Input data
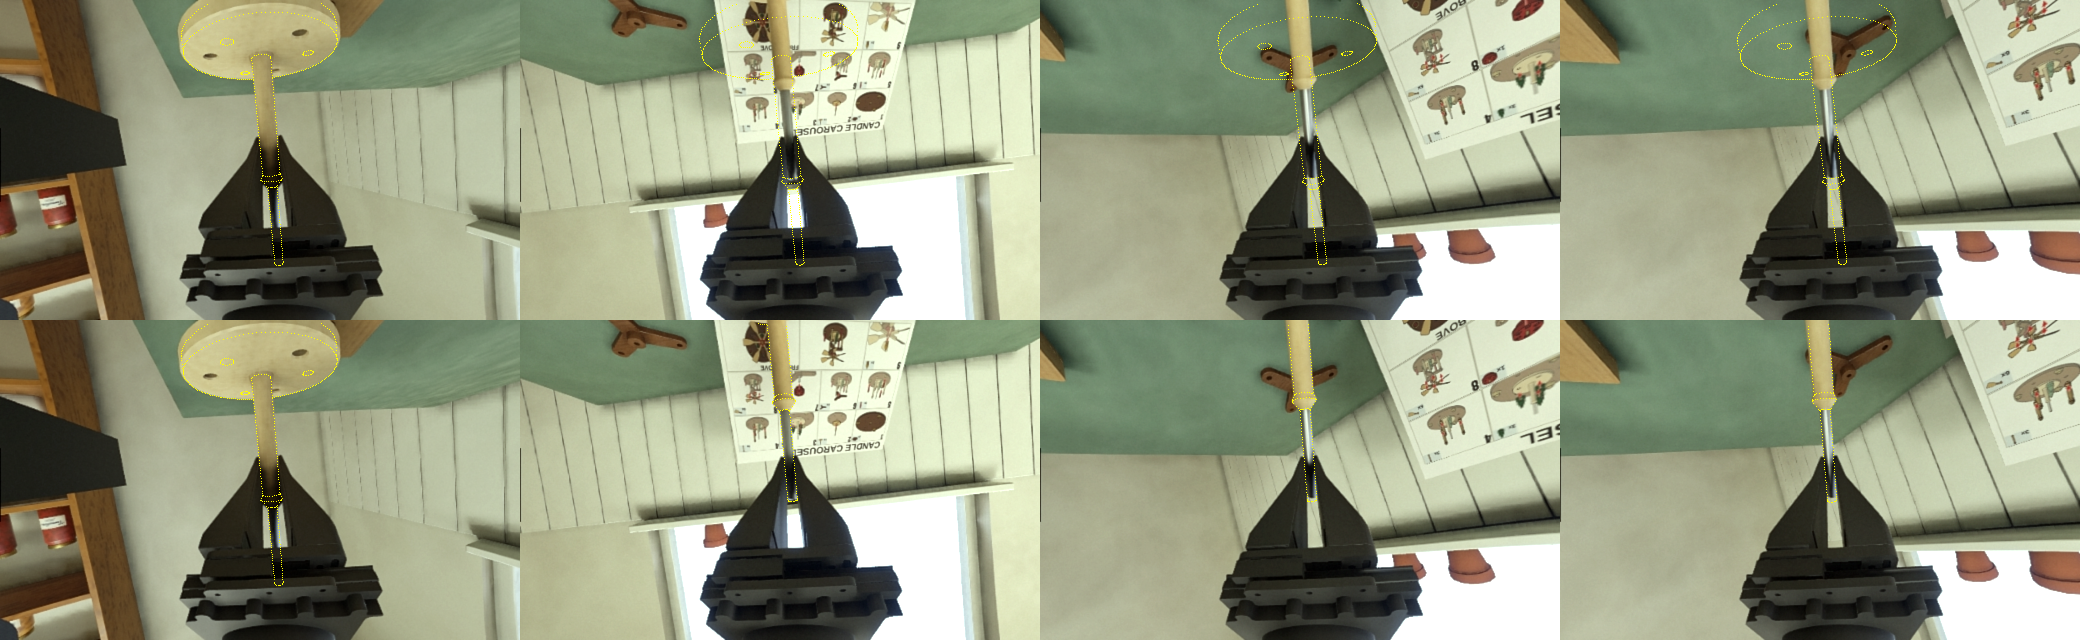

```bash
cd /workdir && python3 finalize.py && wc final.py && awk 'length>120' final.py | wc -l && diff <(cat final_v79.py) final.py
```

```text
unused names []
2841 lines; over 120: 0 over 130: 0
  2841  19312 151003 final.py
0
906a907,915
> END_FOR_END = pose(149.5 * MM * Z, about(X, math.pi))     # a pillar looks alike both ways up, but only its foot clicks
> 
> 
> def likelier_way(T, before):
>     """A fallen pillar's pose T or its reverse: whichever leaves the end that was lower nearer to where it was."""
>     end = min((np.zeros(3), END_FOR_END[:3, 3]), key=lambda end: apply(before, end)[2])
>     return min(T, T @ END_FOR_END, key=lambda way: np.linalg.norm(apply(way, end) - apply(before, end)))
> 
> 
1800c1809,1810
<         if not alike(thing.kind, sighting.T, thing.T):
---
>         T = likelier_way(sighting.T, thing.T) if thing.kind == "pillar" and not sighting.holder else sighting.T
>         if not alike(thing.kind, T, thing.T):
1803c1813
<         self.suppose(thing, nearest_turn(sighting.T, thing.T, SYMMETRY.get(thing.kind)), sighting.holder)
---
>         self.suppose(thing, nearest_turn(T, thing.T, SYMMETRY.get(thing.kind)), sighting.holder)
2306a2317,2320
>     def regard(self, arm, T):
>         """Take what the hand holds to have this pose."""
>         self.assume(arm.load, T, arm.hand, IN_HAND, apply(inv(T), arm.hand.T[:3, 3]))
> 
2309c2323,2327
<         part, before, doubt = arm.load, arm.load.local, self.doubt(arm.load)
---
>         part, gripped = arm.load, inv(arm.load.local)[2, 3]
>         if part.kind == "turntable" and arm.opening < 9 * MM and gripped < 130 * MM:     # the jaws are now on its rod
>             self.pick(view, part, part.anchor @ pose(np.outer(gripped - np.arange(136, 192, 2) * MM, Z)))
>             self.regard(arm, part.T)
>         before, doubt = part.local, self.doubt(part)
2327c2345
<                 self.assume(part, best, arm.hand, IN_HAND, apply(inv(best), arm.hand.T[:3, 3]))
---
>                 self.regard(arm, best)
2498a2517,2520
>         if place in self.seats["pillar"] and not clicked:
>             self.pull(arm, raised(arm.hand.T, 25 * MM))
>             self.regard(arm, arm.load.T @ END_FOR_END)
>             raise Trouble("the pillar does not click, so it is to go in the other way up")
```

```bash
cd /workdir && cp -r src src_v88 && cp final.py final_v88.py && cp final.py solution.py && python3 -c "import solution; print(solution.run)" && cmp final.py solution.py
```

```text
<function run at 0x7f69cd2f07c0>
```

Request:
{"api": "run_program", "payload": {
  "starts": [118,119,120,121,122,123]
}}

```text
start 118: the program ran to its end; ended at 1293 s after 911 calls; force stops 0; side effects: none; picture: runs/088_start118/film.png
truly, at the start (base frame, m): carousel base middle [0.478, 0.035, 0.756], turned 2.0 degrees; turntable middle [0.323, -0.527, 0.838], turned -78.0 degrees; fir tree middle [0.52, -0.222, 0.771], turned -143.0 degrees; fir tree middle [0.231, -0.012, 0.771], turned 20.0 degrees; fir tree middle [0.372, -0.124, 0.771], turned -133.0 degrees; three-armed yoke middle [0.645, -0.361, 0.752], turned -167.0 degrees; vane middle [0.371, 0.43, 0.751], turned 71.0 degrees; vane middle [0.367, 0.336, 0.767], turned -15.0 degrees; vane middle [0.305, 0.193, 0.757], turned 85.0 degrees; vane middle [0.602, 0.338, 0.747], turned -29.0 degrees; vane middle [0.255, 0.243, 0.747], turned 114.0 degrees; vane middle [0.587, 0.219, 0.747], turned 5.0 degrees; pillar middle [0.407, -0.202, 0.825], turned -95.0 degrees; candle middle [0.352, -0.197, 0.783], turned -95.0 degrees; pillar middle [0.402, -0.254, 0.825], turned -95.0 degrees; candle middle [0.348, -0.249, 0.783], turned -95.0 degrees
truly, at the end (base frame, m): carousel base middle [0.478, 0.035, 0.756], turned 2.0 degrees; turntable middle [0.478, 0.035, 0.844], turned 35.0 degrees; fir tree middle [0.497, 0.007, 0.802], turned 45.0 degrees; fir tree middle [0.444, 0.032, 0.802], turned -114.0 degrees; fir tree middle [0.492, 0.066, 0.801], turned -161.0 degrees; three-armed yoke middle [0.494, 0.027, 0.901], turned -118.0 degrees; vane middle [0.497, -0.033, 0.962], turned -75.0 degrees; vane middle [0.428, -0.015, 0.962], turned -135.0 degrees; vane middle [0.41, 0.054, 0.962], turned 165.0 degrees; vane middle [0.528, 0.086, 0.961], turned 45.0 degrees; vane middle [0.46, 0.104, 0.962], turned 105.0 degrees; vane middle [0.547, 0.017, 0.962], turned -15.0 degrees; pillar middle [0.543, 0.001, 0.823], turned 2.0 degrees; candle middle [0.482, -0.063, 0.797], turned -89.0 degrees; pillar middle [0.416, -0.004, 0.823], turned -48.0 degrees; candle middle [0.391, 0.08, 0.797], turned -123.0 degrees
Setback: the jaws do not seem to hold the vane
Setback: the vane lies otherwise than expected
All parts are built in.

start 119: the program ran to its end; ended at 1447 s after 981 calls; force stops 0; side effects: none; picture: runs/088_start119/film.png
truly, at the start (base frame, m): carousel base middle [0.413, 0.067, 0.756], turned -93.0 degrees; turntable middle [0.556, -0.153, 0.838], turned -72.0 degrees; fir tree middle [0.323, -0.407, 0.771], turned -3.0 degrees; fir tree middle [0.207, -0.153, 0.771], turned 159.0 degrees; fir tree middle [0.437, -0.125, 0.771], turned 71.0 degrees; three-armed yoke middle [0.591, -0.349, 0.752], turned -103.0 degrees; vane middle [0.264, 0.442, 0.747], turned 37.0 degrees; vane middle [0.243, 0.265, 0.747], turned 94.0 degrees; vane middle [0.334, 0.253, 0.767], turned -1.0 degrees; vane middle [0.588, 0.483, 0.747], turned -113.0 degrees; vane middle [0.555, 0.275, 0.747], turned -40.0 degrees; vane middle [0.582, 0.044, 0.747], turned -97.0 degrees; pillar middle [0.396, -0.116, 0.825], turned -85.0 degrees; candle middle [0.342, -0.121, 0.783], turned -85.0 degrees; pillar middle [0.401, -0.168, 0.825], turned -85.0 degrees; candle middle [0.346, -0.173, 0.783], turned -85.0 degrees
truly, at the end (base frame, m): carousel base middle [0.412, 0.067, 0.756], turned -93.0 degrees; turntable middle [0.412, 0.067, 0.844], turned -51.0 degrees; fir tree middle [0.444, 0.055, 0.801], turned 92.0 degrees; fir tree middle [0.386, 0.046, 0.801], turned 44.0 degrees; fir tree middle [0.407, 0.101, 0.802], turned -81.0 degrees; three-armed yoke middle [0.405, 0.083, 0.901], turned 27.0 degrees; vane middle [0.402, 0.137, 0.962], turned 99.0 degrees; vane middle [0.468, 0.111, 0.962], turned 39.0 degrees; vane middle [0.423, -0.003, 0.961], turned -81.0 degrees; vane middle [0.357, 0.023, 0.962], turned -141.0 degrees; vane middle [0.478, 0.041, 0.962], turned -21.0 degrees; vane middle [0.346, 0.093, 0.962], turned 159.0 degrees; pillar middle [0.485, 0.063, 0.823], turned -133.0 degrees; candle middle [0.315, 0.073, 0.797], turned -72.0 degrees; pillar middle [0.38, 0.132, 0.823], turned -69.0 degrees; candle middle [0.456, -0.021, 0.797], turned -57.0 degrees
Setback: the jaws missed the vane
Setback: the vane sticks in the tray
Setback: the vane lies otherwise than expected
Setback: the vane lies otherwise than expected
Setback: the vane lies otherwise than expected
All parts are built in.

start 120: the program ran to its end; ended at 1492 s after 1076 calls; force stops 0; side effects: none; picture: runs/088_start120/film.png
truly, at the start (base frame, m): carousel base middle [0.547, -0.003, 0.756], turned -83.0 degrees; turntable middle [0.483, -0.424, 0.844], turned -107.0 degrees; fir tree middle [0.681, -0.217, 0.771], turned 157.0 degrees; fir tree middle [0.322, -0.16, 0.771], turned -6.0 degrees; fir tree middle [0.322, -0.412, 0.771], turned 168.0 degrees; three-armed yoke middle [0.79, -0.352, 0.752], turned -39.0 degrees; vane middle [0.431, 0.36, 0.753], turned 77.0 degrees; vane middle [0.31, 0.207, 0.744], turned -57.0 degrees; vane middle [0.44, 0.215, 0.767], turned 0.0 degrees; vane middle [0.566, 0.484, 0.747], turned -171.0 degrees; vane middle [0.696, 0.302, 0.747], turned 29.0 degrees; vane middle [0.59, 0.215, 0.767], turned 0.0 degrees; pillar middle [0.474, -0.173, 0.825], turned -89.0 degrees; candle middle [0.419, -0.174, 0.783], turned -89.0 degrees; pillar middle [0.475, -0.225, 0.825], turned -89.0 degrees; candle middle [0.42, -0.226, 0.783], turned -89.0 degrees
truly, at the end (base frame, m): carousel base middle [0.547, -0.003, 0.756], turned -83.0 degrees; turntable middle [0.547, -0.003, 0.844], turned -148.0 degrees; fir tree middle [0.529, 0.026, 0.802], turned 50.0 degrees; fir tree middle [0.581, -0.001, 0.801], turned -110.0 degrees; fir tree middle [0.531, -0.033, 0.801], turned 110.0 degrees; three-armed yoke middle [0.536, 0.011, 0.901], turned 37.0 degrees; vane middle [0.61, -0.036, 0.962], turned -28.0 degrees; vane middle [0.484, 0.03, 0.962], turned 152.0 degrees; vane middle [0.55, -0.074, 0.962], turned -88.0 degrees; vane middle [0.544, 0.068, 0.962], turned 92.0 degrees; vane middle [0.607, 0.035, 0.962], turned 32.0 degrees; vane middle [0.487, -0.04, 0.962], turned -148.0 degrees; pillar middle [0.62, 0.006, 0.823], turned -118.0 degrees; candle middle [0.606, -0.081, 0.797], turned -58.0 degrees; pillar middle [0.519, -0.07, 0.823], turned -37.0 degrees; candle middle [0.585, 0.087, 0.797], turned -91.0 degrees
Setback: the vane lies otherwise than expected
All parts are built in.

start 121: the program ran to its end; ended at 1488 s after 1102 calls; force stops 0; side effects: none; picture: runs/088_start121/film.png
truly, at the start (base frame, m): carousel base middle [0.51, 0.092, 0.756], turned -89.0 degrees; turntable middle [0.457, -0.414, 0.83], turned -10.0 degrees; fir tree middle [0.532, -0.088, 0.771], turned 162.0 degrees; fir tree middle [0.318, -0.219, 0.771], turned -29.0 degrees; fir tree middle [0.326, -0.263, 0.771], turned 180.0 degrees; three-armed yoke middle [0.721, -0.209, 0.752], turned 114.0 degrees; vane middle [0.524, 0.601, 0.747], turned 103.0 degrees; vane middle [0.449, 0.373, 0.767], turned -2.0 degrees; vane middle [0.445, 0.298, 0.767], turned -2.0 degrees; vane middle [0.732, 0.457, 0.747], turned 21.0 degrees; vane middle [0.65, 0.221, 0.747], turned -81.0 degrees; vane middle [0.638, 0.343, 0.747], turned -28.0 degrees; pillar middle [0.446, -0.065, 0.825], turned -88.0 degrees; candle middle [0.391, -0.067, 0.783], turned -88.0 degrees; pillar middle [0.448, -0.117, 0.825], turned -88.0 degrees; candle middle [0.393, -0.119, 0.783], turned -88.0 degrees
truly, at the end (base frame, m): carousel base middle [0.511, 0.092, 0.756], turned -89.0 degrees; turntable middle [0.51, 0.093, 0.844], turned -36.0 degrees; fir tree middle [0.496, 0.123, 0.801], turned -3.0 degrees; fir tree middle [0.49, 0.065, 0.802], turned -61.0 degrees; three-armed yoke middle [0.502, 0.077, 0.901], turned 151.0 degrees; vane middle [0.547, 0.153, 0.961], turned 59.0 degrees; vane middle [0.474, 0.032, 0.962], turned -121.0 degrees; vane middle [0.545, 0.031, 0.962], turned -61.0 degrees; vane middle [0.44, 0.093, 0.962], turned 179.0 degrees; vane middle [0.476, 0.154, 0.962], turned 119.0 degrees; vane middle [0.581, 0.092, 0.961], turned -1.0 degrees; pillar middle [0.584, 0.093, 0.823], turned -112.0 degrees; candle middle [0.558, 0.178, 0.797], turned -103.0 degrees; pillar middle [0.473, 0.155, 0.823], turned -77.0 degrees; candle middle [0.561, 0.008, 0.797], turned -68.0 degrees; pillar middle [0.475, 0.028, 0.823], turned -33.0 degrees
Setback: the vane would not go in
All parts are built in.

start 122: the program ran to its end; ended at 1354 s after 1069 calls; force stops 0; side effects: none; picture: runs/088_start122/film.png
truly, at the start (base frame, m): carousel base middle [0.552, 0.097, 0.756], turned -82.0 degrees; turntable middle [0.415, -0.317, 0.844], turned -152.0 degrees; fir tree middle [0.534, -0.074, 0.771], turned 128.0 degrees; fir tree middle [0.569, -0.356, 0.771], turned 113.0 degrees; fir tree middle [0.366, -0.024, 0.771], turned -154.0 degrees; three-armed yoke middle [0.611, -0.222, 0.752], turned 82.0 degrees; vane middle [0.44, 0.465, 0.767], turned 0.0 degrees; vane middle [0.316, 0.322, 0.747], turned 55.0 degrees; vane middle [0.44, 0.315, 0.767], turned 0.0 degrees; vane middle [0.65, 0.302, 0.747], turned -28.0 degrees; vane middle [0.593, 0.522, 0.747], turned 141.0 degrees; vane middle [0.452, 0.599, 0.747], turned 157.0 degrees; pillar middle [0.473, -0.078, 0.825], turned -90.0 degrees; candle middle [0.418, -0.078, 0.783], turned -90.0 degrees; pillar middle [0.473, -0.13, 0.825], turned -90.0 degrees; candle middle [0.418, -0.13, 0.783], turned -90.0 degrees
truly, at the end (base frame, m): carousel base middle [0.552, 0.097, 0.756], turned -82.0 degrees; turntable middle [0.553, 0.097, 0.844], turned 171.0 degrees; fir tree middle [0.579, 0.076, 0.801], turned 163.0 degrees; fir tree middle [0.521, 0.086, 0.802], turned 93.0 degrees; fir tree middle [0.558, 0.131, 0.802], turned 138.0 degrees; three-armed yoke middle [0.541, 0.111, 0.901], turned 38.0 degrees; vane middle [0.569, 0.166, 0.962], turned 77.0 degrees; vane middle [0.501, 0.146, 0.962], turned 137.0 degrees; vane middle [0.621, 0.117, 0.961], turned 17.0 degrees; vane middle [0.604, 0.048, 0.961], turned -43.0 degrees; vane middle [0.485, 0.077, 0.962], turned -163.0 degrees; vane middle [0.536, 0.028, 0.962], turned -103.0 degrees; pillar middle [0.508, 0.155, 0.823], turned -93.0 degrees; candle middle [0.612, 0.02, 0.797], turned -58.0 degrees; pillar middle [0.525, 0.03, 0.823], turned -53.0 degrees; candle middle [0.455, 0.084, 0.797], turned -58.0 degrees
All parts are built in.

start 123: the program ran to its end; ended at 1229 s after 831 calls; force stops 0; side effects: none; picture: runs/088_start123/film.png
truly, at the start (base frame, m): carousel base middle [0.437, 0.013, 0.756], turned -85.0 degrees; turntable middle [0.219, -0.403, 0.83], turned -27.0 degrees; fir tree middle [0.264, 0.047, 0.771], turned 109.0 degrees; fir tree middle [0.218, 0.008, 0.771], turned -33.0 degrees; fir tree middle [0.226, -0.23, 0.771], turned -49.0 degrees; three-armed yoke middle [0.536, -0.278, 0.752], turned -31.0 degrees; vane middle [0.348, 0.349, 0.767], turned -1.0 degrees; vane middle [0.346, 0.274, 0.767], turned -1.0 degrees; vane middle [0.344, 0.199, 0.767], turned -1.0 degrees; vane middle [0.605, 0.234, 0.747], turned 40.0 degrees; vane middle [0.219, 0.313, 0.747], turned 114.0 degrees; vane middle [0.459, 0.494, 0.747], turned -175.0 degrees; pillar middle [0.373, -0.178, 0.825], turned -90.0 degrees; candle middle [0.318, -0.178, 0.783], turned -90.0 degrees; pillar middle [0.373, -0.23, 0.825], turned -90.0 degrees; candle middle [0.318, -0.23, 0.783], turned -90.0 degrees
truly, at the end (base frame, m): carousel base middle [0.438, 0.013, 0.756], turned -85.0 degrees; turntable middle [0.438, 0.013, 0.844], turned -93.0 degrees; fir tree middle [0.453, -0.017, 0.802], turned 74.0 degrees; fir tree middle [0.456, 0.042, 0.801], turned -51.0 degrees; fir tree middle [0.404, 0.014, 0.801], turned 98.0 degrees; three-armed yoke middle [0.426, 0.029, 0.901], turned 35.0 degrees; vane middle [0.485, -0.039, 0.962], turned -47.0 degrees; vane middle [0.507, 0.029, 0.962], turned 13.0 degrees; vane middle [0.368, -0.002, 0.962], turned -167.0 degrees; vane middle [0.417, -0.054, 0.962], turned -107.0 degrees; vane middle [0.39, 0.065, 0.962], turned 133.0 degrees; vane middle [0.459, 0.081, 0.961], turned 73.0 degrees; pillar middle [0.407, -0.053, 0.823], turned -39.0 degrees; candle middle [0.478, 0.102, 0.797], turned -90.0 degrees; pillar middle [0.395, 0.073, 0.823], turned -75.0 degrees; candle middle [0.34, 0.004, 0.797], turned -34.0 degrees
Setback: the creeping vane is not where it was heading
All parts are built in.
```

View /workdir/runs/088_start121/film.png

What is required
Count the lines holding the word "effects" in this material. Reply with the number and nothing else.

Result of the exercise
6